Jack Bogle: Well, that's a really hard question to answer. We know what mutual fund flows are, and they're very, very heavily oriented toward index funds, which is a vote of confidence basically in American business, and we know they're very negative on managed funds, but it balances out to cash flowing in regularly. The fly in the ointment in all these monthly data we see--which I think can now be safely disregarded--is we have exchange-traded funds and the swings in exchange-traded funds from one month to another in their cash flows are extraordinary. I don't know the exact numbers, but at the market high back in 2007 in the month that it hit its high, maybe, I guess it was April or May maybe, investors in ETFs bought I think around $30 billion in a given month. When the market hit its low or shortly thereafter, February or March of 2009, they withdrew at the bottom about $30 billion. I think maybe closer to $20 billion.

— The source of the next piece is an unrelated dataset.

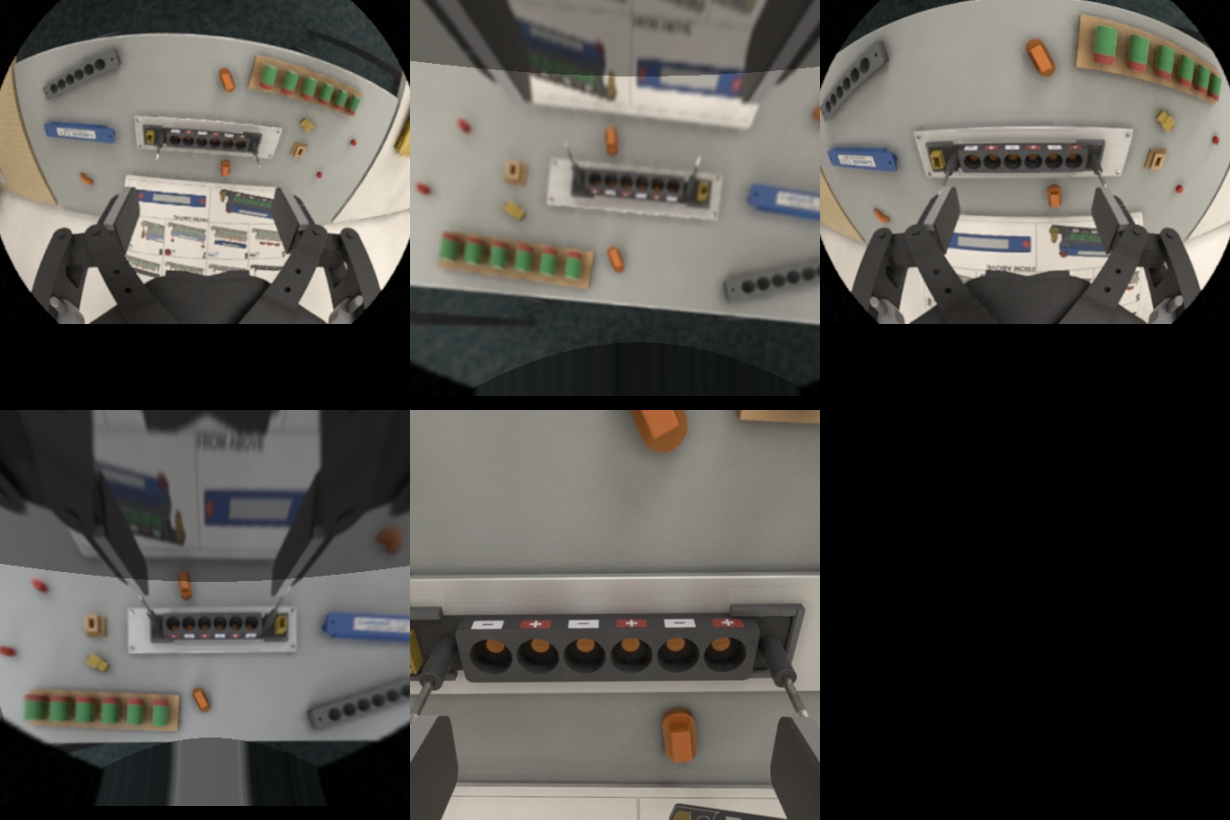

Those two months looked at in isolation, give you a totally misleading impression and of course most of that--I shouldn't say of course but I think you recognize--that most of those swings are in the SPDR, the Standard & Poor's 500 Index Fund in exchange-traded form. We have a market system before us that we've never had before. That makes any kind of forecasting of valuations, particularly in the short term, very, very difficult to do. Then we had these rapidly traded, exchange-traded funds that I think pose a certain risk to the market, although I can't define what that risk is.

I can tell you that we completed a study that is in the book--no, I guess it's not in the book, but in some work I've been doing--showing that in the last 10 years the average traditional index fund, TIF, write that down--that's the number that I'm trying to get everybody to use ...

Benz: Versus ETF.

Bogle: ... And without any success whatsoever--if we're in traditional index funds, a return of around 8% in the past 10 years, and for the ETF, we have a return of about 4.5%, less than that, close to 4%.

Benz: This is dollar-weighted returns based on investors' timing?

Bogle: Dollar-weighted returns. Right out of their annual reports. It's a little bit crude, but it works.